Jauh sebelumnya, pada 2005, KPK menangkap lima staf MA, yakni Kepala Bagian Kepegawaian MA Malam Pagi Sinuhadji; Wakil Sekretaris Korpri Suhartoyo; staf Wakil Sekretaris Korpri, Sudi Ahmad; staf bagian perdata, Sriyadi; serta staf bagian kendaraan, Pono Waluyo, dalam kasus ”pengurusan” kasasi Probosutedjo.

Minggu lalu, Kejaksaan Agung menangkap mantan pejabat eselon satu MA yang diduga menjadi makelar kasus Gregorius Ronald Tannur. Ronald dibebaskan oleh majelis hakim PN Surabaya, Erintuah Damanik, Mangapul, dan Heru Hanindyo, dengan imbalan suap senilai miliaran rupiah.

Lebih mencengangkan adalah temuan uang hampir Rp 1 triliun hasil penggeledahan Kejaksaan Agung di beberapa properti milik tersangka Zarof Ricar. Uang dalam jumlah besar itu diduga hasil operasi suap-menyuap tersangka di seluruh pengadilan di Indonesia semenjak tahun 2012. Apakah pelaku bertindak sendiri? Tentu saja tidak.

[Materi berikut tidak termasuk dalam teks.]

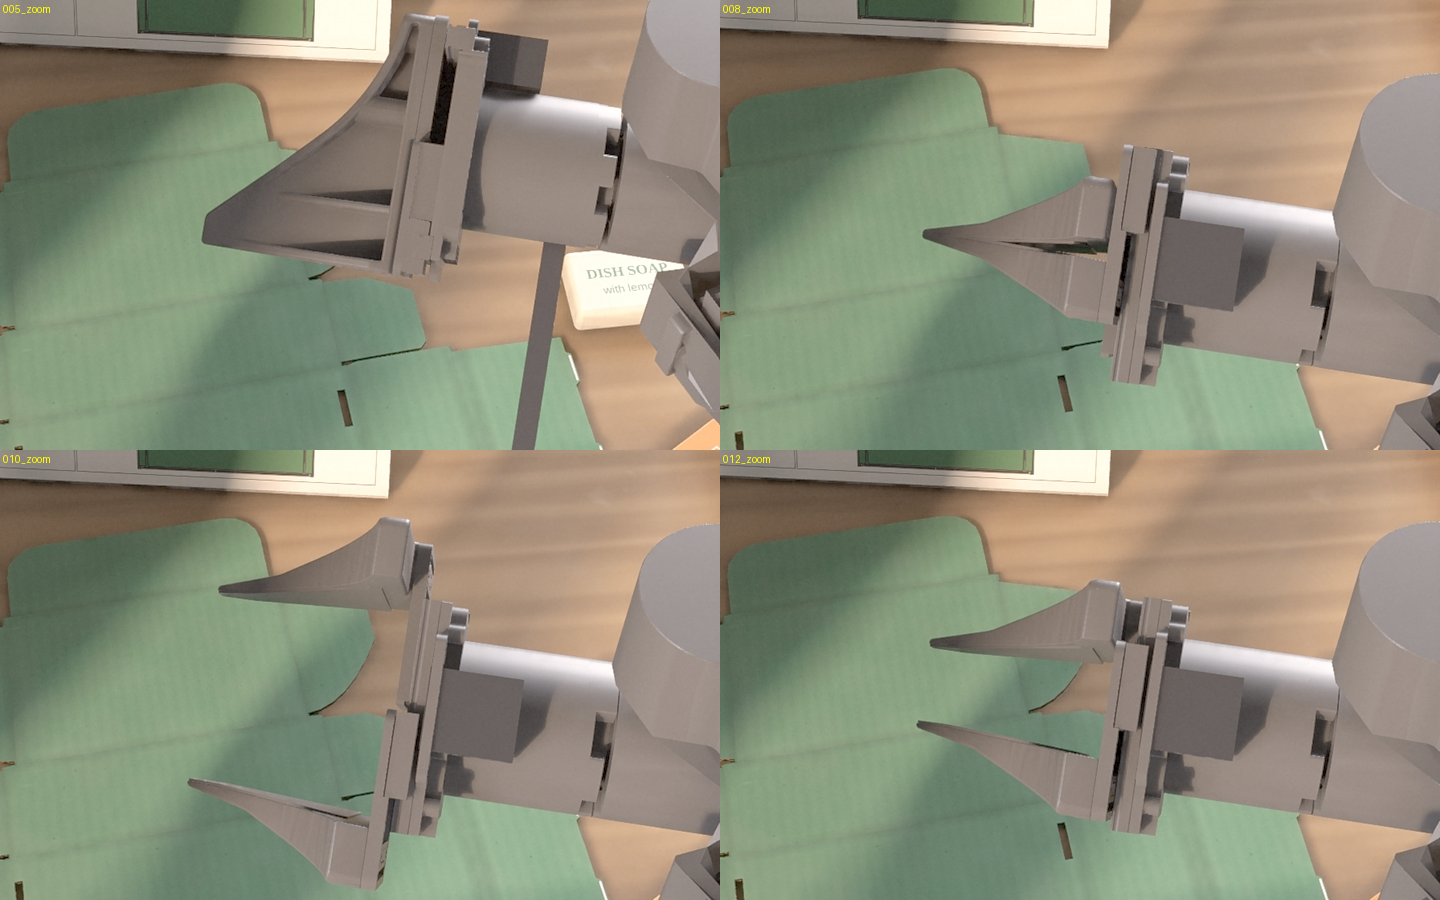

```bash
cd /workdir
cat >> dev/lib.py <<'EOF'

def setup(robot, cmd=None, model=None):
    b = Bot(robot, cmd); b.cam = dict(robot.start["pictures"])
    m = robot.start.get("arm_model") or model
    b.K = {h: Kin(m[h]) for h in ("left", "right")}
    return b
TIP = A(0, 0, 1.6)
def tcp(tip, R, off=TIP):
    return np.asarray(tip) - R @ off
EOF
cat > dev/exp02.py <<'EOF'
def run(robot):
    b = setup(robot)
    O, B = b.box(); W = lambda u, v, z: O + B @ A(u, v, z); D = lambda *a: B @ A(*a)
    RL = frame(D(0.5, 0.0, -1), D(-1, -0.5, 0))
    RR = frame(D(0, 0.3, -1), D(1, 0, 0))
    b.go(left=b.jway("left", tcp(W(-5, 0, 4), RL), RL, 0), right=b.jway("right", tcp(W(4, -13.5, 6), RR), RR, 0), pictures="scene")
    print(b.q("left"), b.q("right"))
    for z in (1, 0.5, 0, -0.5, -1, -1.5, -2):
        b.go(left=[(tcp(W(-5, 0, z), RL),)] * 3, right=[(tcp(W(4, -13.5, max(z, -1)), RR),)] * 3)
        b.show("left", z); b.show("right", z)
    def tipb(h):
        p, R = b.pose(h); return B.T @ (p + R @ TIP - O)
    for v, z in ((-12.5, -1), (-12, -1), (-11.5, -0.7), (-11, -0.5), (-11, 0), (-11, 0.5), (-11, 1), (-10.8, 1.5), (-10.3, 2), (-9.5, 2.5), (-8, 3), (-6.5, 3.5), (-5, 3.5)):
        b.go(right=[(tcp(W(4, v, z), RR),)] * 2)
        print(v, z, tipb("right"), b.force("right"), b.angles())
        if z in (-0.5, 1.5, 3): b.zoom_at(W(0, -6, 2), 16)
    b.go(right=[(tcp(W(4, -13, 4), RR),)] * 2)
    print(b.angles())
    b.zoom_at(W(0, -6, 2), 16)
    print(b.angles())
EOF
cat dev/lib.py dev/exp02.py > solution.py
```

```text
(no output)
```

Patut diduga tersangka memiliki jaringan kerja di tiap-tiap pengadilan; bisa orang dalam pengadilan (pegawai, panitera, hakim), makelar kasus lokal, pensiunan hakim, pensiunan pegawai pengadilan. Dengan kata lain, kejahatan ini bukan kejahatan individual (individual crime), melainkan kejahatan terorganisasi (organized crime) yang harus diungkap lebih jauh oleh Kejaksaan Agung.

Para hakim dan pimpinan MA sudah kehilangan legitimasi moral untuk berbicara independensi.

Ragam penyimpangan

Aneka ragam tindakan menyimpang staf administrasi pengadilan dalam ”berbisnis” putusan sangat variatif, seolah tak ada bagian dari administrasi perkara yang luput dari permainan. Beberapa contoh berikut menunjukkan hal itu.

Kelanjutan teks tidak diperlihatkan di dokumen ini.